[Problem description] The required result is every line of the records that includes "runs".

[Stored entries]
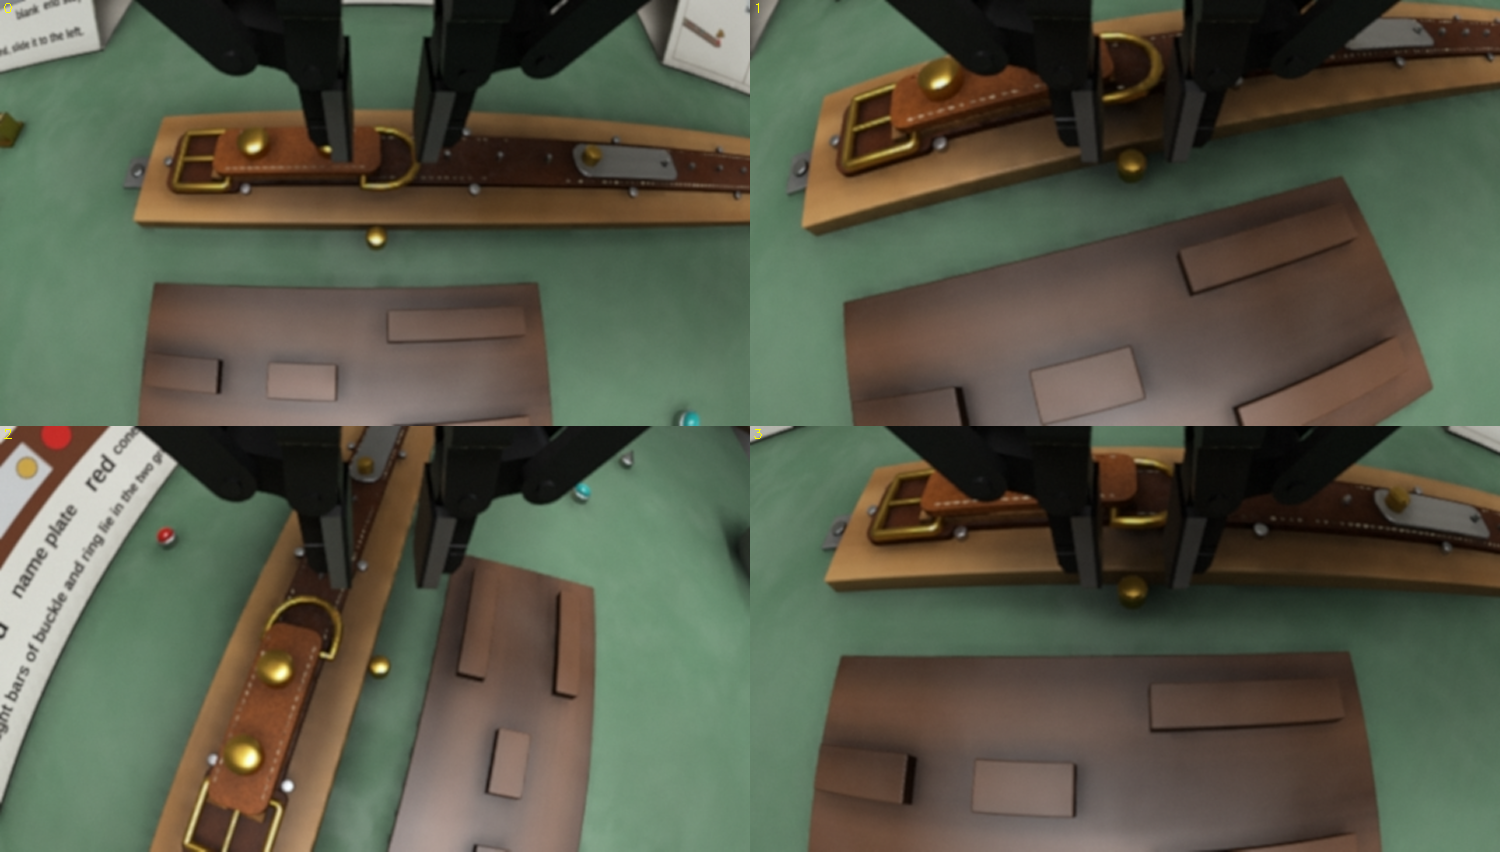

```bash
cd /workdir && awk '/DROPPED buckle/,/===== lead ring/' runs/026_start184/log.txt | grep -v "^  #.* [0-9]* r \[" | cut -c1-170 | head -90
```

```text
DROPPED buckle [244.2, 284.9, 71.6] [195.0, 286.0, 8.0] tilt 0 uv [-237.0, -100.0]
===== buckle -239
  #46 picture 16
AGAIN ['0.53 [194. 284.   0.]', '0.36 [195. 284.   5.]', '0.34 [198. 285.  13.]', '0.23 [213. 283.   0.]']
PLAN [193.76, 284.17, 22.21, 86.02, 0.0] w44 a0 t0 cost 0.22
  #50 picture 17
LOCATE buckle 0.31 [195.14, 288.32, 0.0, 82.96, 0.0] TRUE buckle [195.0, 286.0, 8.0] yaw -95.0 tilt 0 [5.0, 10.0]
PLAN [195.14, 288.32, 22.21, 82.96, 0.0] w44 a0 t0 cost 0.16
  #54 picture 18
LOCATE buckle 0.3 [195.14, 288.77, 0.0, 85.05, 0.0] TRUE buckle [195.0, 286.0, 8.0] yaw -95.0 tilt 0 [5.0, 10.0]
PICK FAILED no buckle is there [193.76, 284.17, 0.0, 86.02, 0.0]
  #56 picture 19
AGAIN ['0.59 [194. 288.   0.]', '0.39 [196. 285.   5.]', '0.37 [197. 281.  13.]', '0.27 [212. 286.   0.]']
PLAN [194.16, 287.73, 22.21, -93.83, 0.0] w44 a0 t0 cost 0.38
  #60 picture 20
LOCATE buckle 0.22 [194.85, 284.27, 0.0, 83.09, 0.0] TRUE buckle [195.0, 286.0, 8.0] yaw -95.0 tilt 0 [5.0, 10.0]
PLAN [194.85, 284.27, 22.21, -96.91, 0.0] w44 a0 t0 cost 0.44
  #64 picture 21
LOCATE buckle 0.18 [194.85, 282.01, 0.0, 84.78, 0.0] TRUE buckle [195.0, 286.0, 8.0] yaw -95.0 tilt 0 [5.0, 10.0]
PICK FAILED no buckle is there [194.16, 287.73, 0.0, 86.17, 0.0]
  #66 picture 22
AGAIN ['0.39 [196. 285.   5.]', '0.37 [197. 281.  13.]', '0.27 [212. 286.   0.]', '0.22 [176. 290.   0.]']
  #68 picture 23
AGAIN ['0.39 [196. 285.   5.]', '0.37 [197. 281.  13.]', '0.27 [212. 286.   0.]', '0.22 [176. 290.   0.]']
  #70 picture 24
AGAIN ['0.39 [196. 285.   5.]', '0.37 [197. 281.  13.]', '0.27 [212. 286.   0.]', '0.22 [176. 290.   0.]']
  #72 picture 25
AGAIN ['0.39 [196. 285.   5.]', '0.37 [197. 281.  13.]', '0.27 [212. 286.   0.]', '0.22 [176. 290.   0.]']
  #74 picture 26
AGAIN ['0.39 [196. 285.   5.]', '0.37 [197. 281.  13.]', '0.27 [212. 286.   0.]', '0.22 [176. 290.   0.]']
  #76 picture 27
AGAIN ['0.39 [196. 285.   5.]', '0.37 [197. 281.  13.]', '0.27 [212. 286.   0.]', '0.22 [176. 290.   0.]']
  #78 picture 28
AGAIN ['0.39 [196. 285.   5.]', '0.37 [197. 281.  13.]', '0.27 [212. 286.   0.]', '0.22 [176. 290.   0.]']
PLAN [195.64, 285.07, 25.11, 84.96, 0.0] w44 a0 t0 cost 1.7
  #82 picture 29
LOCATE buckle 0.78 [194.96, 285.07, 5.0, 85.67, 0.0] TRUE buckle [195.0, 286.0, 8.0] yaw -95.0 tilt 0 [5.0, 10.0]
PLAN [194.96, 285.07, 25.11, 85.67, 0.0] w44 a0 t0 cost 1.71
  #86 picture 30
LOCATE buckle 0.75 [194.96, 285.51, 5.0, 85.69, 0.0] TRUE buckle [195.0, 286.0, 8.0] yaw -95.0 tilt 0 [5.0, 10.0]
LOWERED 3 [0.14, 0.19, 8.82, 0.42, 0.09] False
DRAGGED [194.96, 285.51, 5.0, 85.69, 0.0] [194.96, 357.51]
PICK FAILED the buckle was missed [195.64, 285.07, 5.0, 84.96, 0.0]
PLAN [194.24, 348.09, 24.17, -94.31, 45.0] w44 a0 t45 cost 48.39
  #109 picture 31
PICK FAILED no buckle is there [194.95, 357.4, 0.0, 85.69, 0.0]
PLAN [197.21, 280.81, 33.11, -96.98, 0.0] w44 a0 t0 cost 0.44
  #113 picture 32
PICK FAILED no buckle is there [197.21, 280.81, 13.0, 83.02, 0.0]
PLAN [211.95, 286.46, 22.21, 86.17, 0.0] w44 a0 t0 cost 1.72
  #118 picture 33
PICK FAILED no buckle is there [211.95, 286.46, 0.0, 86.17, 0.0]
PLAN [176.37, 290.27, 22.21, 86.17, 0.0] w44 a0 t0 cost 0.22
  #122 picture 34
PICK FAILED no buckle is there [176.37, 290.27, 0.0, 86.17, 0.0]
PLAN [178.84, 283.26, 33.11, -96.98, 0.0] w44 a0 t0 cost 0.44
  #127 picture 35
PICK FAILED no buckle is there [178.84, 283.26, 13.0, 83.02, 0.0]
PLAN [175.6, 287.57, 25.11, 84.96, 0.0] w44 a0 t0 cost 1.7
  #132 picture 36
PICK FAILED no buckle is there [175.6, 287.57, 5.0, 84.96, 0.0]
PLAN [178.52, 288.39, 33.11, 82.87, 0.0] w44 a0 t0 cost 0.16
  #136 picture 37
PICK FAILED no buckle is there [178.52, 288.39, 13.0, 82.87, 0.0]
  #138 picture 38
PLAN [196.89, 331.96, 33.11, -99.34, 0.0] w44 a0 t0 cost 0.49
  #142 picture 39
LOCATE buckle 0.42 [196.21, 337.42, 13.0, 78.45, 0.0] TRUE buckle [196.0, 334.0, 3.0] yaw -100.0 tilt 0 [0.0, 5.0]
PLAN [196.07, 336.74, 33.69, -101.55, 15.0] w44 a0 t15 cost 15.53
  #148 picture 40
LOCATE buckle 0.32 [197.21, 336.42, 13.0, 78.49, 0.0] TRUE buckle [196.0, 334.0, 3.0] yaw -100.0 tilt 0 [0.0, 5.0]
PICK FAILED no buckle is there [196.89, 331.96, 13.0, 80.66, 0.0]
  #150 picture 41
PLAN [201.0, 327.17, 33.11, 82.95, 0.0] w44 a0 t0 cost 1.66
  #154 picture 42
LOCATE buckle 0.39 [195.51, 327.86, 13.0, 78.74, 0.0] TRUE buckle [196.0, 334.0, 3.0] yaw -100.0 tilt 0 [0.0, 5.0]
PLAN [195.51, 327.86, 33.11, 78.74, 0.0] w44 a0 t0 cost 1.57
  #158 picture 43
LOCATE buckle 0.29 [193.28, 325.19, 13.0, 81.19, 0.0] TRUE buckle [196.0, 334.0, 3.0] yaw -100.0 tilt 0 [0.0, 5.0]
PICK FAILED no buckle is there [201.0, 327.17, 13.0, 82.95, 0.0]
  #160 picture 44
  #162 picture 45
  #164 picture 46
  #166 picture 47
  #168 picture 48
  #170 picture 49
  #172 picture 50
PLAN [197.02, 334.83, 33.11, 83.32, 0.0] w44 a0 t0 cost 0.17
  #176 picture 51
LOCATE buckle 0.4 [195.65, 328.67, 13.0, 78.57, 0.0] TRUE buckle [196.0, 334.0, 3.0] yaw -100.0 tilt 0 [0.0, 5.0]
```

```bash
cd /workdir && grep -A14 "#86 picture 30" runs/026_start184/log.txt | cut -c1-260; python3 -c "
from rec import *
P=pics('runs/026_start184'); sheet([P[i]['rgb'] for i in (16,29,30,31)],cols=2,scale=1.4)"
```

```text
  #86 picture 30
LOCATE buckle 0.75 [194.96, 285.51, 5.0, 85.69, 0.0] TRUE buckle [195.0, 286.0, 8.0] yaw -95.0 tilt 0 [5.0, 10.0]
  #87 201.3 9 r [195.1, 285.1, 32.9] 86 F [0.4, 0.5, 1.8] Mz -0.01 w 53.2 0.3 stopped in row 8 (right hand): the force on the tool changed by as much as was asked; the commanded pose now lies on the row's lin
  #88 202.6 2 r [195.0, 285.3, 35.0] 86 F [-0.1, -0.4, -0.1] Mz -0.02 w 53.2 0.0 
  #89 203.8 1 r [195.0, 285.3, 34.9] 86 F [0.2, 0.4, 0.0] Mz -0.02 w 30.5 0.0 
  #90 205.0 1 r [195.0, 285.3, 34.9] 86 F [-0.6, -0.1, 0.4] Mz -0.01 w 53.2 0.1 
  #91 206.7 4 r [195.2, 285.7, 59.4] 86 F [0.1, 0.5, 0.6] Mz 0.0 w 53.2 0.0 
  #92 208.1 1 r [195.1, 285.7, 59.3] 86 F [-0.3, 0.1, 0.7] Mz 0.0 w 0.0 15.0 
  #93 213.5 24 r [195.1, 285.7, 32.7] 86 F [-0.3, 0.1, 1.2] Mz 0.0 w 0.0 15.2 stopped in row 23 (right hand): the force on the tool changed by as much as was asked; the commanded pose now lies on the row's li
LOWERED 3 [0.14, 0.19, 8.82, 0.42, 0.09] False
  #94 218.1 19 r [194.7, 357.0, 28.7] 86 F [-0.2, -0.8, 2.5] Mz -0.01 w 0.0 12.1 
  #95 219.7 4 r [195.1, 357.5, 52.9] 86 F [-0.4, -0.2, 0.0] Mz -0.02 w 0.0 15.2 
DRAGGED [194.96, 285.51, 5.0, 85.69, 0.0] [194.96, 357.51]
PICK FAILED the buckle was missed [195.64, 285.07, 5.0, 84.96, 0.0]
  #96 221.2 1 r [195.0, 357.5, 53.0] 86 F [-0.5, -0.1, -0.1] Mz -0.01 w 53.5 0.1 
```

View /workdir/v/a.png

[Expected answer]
cd /workdir && awk '/DROPPED buckle/,/===== lead ring/' runs/026_start184/log.txt | grep -v "^  #.* [0-9]* r \[" | cut -c1-170 | head -90
cd /workdir && grep -A14 "#86 picture 30" runs/026_start184/log.txt | cut -c1-260; python3 -c "
P=pics('runs/026_start184'); sheet([P[i]['rgb'] for i in (16,29,30,31)],cols=2,scale=1.4)"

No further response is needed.